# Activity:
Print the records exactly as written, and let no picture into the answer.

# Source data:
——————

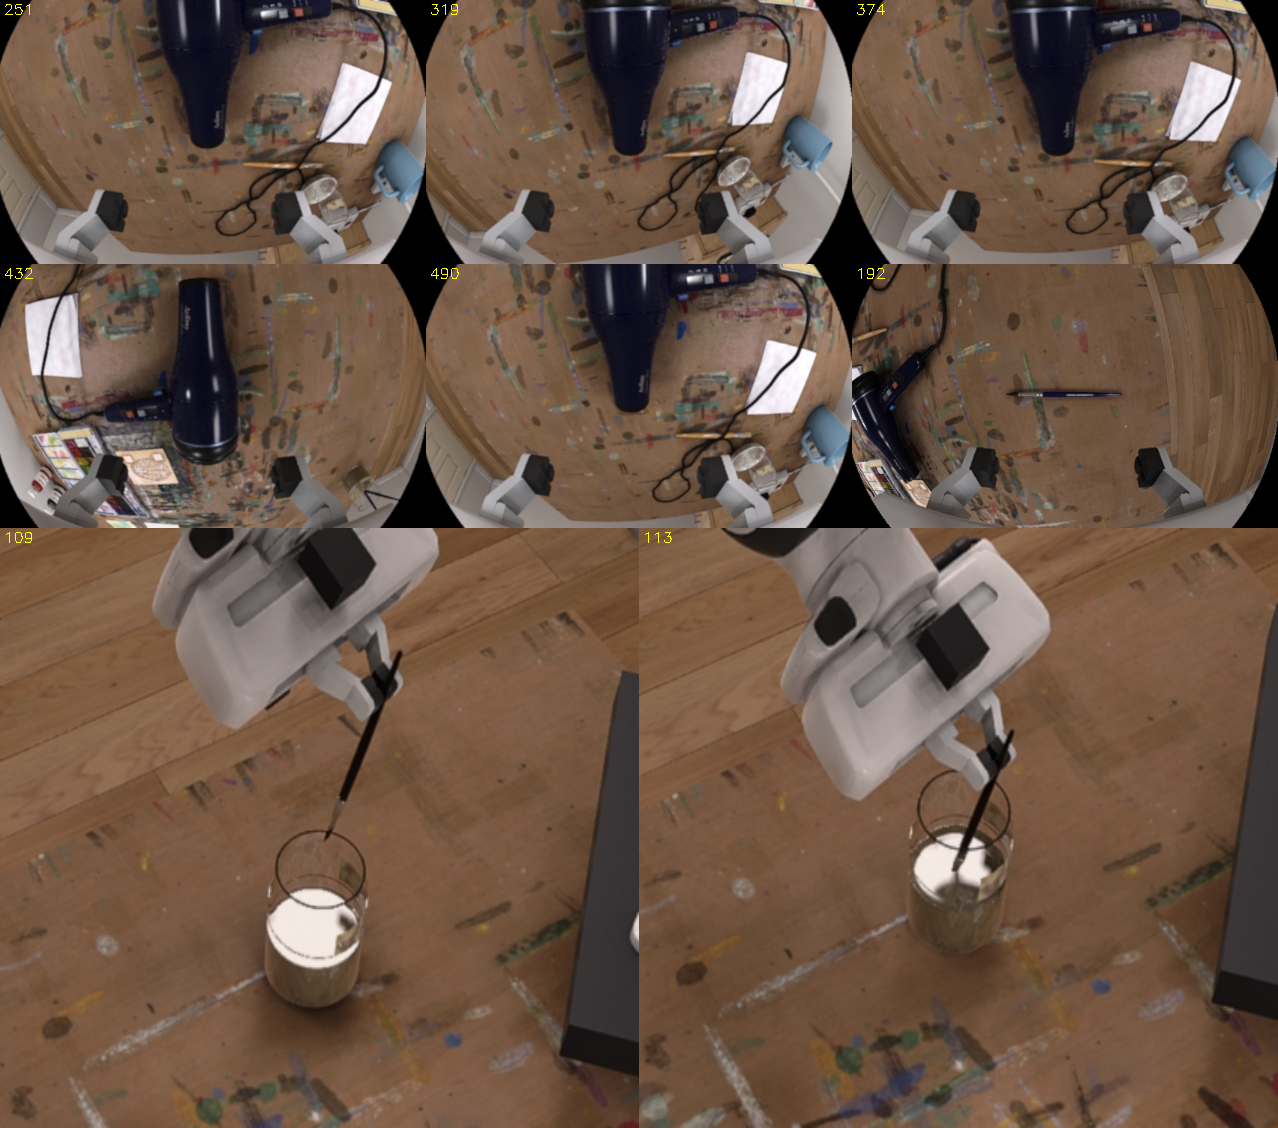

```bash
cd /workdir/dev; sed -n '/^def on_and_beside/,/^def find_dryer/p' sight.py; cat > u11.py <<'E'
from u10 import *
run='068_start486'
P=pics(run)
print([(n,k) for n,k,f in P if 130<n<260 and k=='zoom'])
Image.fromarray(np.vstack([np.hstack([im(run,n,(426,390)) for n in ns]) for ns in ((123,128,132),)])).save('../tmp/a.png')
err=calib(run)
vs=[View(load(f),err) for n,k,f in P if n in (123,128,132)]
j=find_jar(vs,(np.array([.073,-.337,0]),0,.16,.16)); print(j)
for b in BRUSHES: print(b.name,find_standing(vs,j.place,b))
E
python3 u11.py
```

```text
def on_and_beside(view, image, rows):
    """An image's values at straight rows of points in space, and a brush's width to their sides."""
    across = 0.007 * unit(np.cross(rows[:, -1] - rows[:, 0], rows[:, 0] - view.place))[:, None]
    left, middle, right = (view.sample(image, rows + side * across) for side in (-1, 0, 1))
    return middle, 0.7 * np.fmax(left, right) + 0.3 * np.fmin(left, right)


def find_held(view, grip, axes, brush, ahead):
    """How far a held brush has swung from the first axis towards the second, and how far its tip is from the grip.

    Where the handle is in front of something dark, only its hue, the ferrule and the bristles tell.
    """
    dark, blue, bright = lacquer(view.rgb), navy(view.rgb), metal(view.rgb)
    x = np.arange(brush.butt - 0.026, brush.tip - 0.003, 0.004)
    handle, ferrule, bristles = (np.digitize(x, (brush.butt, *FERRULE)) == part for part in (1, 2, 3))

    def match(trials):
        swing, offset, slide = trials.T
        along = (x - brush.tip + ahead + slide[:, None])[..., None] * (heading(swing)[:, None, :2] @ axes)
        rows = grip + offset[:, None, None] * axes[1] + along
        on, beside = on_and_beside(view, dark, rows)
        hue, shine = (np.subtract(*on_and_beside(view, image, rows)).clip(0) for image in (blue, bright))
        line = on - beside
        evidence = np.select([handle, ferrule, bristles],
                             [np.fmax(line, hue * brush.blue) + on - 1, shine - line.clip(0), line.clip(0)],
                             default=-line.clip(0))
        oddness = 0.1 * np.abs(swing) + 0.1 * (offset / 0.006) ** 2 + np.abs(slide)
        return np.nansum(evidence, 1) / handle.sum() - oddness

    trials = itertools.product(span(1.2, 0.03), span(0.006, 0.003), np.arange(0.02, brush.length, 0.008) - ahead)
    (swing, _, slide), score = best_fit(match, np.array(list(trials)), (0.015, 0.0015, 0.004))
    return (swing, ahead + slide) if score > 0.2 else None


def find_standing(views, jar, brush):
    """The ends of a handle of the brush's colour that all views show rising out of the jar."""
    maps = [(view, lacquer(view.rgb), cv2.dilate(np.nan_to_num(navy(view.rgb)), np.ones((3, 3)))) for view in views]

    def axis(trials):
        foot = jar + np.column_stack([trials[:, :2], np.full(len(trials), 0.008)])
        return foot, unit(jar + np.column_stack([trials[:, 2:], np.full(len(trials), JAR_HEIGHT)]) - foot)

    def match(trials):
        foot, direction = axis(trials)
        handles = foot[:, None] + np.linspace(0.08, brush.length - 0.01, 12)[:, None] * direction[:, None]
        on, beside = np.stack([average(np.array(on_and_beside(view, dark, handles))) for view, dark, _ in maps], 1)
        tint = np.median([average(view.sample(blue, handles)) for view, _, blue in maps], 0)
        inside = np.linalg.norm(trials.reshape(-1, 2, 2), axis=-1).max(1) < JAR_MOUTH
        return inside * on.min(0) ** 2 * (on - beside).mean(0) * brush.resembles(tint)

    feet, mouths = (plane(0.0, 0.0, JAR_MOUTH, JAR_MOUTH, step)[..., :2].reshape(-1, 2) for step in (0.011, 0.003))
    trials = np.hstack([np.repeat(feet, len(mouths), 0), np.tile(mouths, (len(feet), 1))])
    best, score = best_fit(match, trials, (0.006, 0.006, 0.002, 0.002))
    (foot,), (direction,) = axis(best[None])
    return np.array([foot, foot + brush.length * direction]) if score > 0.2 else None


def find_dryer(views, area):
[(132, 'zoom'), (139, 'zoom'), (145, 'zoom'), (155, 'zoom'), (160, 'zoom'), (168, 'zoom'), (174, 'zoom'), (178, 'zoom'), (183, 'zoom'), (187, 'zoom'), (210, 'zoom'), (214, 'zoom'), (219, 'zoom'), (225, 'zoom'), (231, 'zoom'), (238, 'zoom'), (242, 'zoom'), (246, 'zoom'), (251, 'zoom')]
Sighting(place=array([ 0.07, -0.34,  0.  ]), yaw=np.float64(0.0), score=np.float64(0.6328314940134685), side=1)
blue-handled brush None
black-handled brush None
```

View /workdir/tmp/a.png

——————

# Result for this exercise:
```bash
cd /workdir/dev; sed -n '/^def on_and_beside/,/^def find_dryer/p' sight.py; cat > u11.py <<'E'
from u10 import *
run='068_start486'
P=pics(run)
print([(n,k) for n,k,f in P if 130<n<260 and k=='zoom'])
Image.fromarray(np.vstack([np.hstack([im(run,n,(426,390)) for n in ns]) for ns in ((123,128,132),)])).save('../tmp/a.png')
err=calib(run)
vs=[View(load(f),err) for n,k,f in P if n in (123,128,132)]
j=find_jar(vs,(np.array([.073,-.337,0]),0,.16,.16)); print(j)
for b in BRUSHES: print(b.name,find_standing(vs,j.place,b))
E
python3 u11.py
```

```text
def on_and_beside(view, image, rows):
    """An image's values at straight rows of points in space, and a brush's width to their sides."""
    across = 0.007 * unit(np.cross(rows[:, -1] - rows[:, 0], rows[:, 0] - view.place))[:, None]
    left, middle, right = (view.sample(image, rows + side * across) for side in (-1, 0, 1))
    return middle, 0.7 * np.fmax(left, right) + 0.3 * np.fmin(left, right)


def find_held(view, grip, axes, brush, ahead):
    """How far a held brush has swung from the first axis towards the second, and how far its tip is from the grip.

    Where the handle is in front of something dark, only its hue, the ferrule and the bristles tell.
    """
    dark, blue, bright = lacquer(view.rgb), navy(view.rgb), metal(view.rgb)
    x = np.arange(brush.butt - 0.026, brush.tip - 0.003, 0.004)
    handle, ferrule, bristles = (np.digitize(x, (brush.butt, *FERRULE)) == part for part in (1, 2, 3))

    def match(trials):
        swing, offset, slide = trials.T
        along = (x - brush.tip + ahead + slide[:, None])[..., None] * (heading(swing)[:, None, :2] @ axes)
        rows = grip + offset[:, None, None] * axes[1] + along
        on, beside = on_and_beside(view, dark, rows)
        hue, shine = (np.subtract(*on_and_beside(view, image, rows)).clip(0) for image in (blue, bright))
        line = on - beside
        evidence = np.select([handle, ferrule, bristles],
                             [np.fmax(line, hue * brush.blue) + on - 1, shine - line.clip(0), line.clip(0)],
                             default=-line.clip(0))
        oddness = 0.1 * np.abs(swing) + 0.1 * (offset / 0.006) ** 2 + np.abs(slide)
        return np.nansum(evidence, 1) / handle.sum() - oddness

    trials = itertools.product(span(1.2, 0.03), span(0.006, 0.003), np.arange(0.02, brush.length, 0.008) - ahead)
    (swing, _, slide), score = best_fit(match, np.array(list(trials)), (0.015, 0.0015, 0.004))
    return (swing, ahead + slide) if score > 0.2 else None


def find_standing(views, jar, brush):
    """The ends of a handle of the brush's colour that all views show rising out of the jar."""
    maps = [(view, lacquer(view.rgb), cv2.dilate(np.nan_to_num(navy(view.rgb)), np.ones((3, 3)))) for view in views]

    def axis(trials):
        foot = jar + np.column_stack([trials[:, :2], np.full(len(trials), 0.008)])
        return foot, unit(jar + np.column_stack([trials[:, 2:], np.full(len(trials), JAR_HEIGHT)]) - foot)

    def match(trials):
        foot, direction = axis(trials)
        handles = foot[:, None] + np.linspace(0.08, brush.length - 0.01, 12)[:, None] * direction[:, None]
        on, beside = np.stack([average(np.array(on_and_beside(view, dark, handles))) for view, dark, _ in maps], 1)
        tint = np.median([average(view.sample(blue, handles)) for view, _, blue in maps], 0)
        inside = np.linalg.norm(trials.reshape(-1, 2, 2), axis=-1).max(1) < JAR_MOUTH
        return inside * on.min(0) ** 2 * (on - beside).mean(0) * brush.resembles(tint)

    feet, mouths = (plane(0.0, 0.0, JAR_MOUTH, JAR_MOUTH, step)[..., :2].reshape(-1, 2) for step in (0.011, 0.003))
    trials = np.hstack([np.repeat(feet, len(mouths), 0), np.tile(mouths, (len(feet), 1))])
    best, score = best_fit(match, trials, (0.006, 0.006, 0.002, 0.002))
    (foot,), (direction,) = axis(best[None])
    return np.array([foot, foot + brush.length * direction]) if score > 0.2 else None


def find_dryer(views, area):
[(132, 'zoom'), (139, 'zoom'), (145, 'zoom'), (155, 'zoom'), (160, 'zoom'), (168, 'zoom'), (174, 'zoom'), (178, 'zoom'), (183, 'zoom'), (187, 'zoom'), (210, 'zoom'), (214, 'zoom'), (219, 'zoom'), (225, 'zoom'), (231, 'zoom'), (238, 'zoom'), (242, 'zoom'), (246, 'zoom'), (251, 'zoom')]
Sighting(place=array([ 0.07, -0.34,  0.  ]), yaw=np.float64(0.0), score=np.float64(0.6328314940134685), side=1)
blue-handled brush None
black-handled brush None
```

View /workdir/tmp/a.png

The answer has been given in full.